Major Groups of Eicosanoids
Eicosanoid metabolism generates four main classes of bioactive compounds:
- Prostaglandins: Regulate inflammation, pain sensation, fever, and smooth muscle contraction (e.g., in the uterus and blood vessels).
- Thromboxanes: Primarily promote platelet aggregation and vasoconstriction; thromboxane A2 plays a central role in blood clotting.
- Leukotrienes: Mainly involved in allergic and inflammatory reactions, especially in the lungs (asthma) and the immune system.
- Lipoxins: Exert anti-inflammatory effects and contribute to the resolution of inflammatory responses.
Biochemical Pathways
Eicosanoid metabolism proceeds primarily through three major enzymatic pathways:
Cyclooxygenase Pathway (COX Pathway)
The enzyme cyclooxygenase (COX), also known as prostaglandin endoperoxide synthase, converts arachidonic acid into prostaglandins and thromboxanes. Two isoforms exist: COX-1 (constitutive, always present) and COX-2 (inducible, upregulated during inflammation). Non-steroidal anti-inflammatory drugs (NSAIDs) such as aspirin and ibuprofen target these enzymes specifically.
Lipoxygenase Pathway (LOX Pathway)
Lipoxygenases (LOX) catalyse the conversion of arachidonic acid into leukotrienes and lipoxins. This pathway is particularly active in immune cells such as mast cells, basophils, and eosinophils and plays a key role in allergic reactions and asthma.
Cytochrome P450 Pathway
Cytochrome P450 enzymes convert arachidonic acid into epoxyeicosatrienoic acids (EETs) and hydroxyeicosatetraenoic acids (HETEs), which regulate blood pressure, renal function, and vascular tone, among other processes.
Role in Inflammation and the Immune System
Eicosanoids are central mediators of the inflammatory response. While prostaglandins and leukotrienes derived from arachidonic acid (omega-6) generally promote inflammation, EPA and DHA (omega-3 fatty acids) give rise to predominantly anti-inflammatory eicosanoids such as resolvins and protectins. The balance between omega-6 and omega-3 fatty acids in the diet therefore has a significant influence on whether pro-inflammatory or anti-inflammatory eicosanoids predominate.
Clinical Relevance
Disruptions in eicosanoid metabolism are implicated in numerous diseases:
- Bronchial asthma: Overproduction of leukotrienes leads to bronchospasm and mucosal swelling.

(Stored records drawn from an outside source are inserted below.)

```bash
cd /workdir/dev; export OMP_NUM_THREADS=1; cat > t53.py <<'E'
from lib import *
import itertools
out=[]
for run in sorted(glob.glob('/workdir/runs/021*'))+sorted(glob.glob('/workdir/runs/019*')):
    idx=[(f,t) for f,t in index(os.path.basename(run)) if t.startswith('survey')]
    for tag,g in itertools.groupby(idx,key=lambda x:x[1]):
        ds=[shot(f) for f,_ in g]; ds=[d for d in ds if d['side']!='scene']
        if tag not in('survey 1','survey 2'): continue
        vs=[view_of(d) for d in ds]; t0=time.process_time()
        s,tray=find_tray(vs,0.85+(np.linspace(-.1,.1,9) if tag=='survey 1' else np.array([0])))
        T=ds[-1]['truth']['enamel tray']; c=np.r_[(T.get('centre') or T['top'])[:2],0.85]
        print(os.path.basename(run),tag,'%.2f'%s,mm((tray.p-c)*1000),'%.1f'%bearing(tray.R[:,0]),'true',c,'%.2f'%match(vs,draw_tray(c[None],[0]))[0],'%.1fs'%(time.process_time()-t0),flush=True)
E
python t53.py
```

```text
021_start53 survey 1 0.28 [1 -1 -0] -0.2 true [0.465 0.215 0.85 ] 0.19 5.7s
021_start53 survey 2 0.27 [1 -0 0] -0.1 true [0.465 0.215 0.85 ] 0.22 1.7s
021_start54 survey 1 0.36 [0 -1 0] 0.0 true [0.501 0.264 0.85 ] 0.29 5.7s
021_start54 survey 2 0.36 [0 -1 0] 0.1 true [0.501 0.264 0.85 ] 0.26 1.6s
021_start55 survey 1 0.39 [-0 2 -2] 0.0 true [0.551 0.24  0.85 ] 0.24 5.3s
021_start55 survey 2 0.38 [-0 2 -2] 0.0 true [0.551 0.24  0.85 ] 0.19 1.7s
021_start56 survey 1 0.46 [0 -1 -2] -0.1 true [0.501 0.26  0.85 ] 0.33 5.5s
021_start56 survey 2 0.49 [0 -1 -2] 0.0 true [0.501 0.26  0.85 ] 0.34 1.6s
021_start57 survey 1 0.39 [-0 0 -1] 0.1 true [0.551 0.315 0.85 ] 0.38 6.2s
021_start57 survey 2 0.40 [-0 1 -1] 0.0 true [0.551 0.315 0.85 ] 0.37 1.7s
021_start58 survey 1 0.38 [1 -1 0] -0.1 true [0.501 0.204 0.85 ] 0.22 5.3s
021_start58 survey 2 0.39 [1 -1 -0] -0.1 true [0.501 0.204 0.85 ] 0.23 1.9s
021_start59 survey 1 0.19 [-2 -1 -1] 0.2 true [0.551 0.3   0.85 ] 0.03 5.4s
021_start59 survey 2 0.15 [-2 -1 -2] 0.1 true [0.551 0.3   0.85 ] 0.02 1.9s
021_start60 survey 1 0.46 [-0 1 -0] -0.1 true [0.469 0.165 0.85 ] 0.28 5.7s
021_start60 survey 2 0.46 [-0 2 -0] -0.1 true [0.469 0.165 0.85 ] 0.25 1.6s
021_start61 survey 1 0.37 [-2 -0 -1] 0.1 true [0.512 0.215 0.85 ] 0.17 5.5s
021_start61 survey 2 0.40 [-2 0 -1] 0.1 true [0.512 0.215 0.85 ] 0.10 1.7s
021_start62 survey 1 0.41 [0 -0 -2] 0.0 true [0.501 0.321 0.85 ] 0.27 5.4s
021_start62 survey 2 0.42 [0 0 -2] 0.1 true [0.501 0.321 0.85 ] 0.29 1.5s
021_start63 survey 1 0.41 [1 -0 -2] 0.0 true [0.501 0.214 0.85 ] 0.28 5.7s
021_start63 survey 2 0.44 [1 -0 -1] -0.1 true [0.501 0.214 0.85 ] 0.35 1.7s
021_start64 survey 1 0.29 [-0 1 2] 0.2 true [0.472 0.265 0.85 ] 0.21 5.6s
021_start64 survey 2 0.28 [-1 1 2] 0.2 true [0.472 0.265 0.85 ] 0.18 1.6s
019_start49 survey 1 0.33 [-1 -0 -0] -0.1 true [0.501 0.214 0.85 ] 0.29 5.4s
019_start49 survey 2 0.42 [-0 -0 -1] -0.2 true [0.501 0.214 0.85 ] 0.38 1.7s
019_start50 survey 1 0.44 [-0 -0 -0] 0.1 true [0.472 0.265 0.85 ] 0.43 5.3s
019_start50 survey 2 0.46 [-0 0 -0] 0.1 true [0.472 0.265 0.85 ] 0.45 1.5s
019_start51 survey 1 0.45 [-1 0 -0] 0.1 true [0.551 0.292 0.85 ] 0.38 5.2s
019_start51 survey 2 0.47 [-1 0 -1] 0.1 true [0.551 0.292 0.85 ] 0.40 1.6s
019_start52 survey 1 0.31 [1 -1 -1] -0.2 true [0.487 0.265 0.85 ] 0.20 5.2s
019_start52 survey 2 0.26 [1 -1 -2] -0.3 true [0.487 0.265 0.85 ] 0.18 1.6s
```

- Rheumatoid arthritis and other inflammatory conditions: Elevated prostaglandin E2 levels amplify pain and inflammation.
- Cardiovascular diseases: An imbalance between thromboxane A2 (vasoconstrictive, pro-thrombotic) and prostacyclin PGI2 (vasodilatory, anti-thrombotic) increases the risk of thrombosis.
- Allergies and atopic diseases: Leukotrienes trigger typical allergic symptoms.
- Cancer: COX-2 overexpression promotes tumour growth and metastasis in various cancer types.
Therapeutic Approaches
Many important medications specifically target eicosanoid metabolism:
- NSAIDs (e.g., ibuprofen, diclofenac, aspirin): Inhibit COX-1 and/or COX-2, reducing prostaglandin synthesis to achieve analgesic, antipyretic, and anti-inflammatory effects.
- COX-2 inhibitors (coxibs, e.g., celecoxib): Selective inhibition of COX-2 with a lower risk of gastrointestinal side effects compared to conventional NSAIDs.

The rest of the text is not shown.